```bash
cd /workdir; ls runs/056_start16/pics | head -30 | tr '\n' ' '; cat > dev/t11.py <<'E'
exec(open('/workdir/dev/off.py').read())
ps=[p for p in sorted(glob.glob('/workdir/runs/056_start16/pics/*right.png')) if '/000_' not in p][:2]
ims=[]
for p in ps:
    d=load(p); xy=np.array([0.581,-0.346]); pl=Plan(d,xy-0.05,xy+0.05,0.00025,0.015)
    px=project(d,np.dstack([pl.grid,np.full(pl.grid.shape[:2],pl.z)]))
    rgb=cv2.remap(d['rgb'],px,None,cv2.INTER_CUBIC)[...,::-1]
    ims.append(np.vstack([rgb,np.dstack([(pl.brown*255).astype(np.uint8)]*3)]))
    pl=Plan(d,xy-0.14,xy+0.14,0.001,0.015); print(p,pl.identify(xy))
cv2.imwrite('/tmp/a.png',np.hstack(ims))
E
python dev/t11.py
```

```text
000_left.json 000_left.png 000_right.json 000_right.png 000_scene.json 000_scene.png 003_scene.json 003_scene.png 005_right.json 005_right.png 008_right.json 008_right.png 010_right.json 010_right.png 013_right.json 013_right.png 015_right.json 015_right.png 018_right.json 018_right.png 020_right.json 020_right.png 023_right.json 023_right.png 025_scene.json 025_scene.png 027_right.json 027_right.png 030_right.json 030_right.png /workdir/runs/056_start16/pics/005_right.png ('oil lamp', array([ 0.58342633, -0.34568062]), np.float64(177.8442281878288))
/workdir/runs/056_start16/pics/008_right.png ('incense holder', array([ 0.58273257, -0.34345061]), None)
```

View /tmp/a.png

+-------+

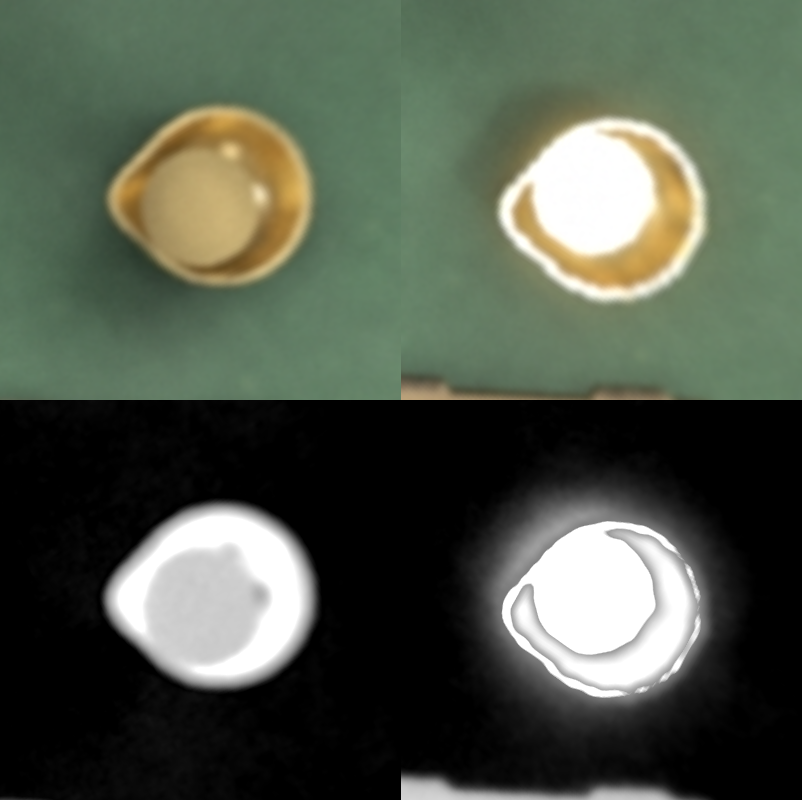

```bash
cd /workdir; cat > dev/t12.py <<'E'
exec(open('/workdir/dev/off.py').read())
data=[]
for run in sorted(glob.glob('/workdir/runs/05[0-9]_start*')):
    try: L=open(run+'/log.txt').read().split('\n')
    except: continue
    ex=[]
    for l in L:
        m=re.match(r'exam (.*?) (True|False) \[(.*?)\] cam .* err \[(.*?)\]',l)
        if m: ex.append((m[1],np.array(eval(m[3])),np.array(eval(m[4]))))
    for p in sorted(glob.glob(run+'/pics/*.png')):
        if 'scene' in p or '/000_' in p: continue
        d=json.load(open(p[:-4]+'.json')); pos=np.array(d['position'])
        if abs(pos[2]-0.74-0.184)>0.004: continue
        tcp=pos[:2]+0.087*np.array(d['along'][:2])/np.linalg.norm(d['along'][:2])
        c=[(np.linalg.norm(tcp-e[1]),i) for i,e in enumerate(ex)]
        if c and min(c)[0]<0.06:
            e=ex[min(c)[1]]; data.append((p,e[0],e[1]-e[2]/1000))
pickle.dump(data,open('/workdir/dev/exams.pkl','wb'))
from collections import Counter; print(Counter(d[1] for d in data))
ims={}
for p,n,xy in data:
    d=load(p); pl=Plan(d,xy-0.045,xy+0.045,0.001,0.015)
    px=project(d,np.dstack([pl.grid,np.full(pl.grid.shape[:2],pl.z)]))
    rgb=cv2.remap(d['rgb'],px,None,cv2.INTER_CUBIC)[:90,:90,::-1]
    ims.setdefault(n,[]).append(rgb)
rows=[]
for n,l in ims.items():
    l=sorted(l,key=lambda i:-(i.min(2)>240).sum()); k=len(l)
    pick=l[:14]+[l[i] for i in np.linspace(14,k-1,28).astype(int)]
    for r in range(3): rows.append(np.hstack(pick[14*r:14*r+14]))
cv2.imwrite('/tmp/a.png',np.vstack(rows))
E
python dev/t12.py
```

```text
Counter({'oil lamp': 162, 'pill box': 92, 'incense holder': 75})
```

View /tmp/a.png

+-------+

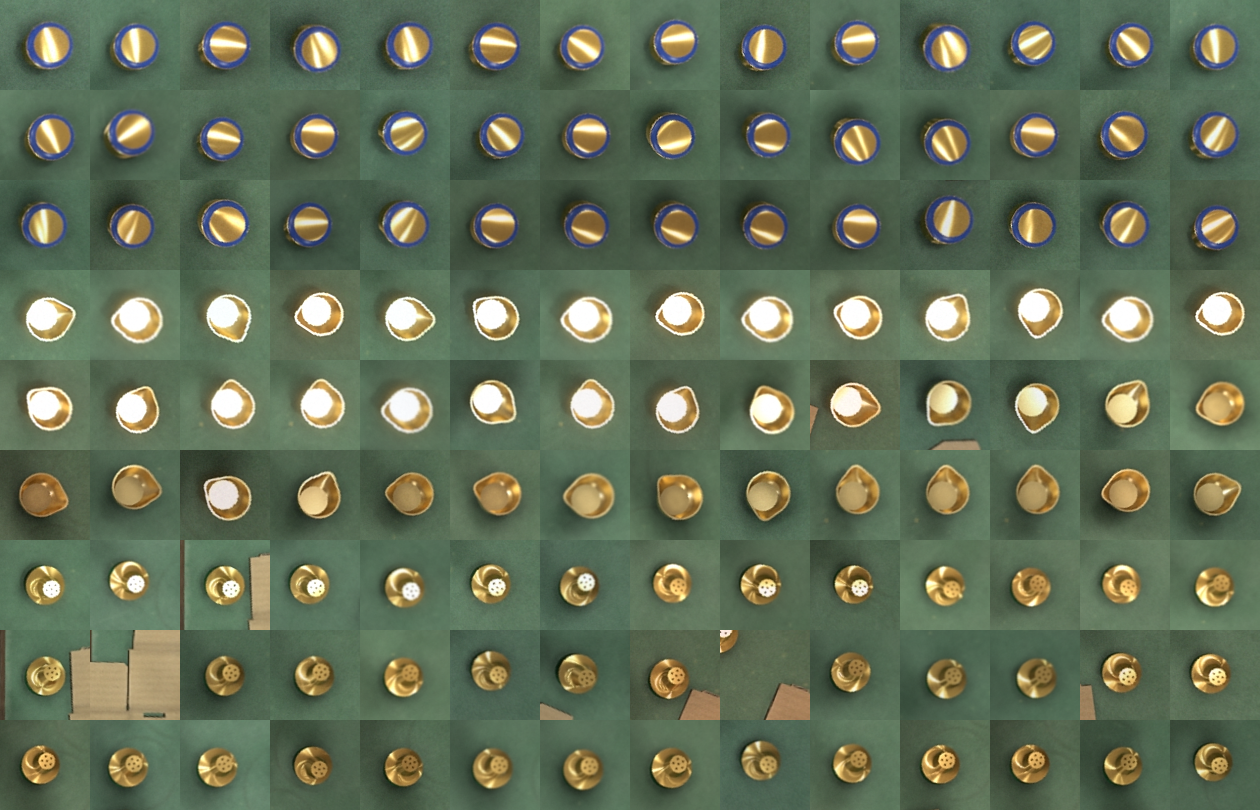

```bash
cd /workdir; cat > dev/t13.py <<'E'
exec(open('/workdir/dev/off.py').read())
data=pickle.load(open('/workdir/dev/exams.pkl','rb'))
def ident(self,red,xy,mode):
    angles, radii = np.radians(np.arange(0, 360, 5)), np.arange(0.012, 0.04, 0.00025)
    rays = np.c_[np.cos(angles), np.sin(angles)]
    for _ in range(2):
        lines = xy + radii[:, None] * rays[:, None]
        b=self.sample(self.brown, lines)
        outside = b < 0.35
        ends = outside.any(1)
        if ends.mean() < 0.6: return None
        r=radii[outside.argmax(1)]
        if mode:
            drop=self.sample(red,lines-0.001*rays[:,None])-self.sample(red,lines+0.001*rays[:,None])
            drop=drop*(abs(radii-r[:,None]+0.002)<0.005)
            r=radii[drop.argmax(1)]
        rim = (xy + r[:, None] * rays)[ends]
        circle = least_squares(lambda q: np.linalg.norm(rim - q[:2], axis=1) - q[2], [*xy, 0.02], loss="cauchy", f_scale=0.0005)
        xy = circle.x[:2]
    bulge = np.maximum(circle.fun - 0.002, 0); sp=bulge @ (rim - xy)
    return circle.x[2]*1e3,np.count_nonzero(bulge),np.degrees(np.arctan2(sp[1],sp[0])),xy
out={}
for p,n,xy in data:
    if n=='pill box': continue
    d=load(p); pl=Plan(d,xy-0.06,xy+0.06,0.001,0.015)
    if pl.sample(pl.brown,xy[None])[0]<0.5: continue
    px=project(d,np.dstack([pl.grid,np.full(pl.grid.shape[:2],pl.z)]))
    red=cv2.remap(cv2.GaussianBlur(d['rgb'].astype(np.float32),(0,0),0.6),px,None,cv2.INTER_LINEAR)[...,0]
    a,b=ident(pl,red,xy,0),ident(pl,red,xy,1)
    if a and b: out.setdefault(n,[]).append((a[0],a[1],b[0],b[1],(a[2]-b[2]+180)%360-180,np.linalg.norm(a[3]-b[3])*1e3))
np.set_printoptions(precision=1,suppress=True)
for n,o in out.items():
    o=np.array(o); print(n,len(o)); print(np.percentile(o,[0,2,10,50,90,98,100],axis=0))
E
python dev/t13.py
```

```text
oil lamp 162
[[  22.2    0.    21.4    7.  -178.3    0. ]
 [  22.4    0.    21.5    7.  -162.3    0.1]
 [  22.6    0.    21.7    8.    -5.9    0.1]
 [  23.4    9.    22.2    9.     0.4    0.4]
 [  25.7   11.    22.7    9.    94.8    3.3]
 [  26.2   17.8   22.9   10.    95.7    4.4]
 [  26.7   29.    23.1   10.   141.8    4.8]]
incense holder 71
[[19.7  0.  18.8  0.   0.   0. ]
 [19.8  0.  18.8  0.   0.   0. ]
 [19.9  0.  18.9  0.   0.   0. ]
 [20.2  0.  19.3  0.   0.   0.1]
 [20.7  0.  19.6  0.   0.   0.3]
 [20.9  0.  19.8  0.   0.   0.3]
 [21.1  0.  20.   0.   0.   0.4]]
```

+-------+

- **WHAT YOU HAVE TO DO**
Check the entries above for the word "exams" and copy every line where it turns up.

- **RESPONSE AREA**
pickle.dump(data,open('/workdir/dev/exams.pkl','wb'))
data=pickle.load(open('/workdir/dev/exams.pkl','rb'))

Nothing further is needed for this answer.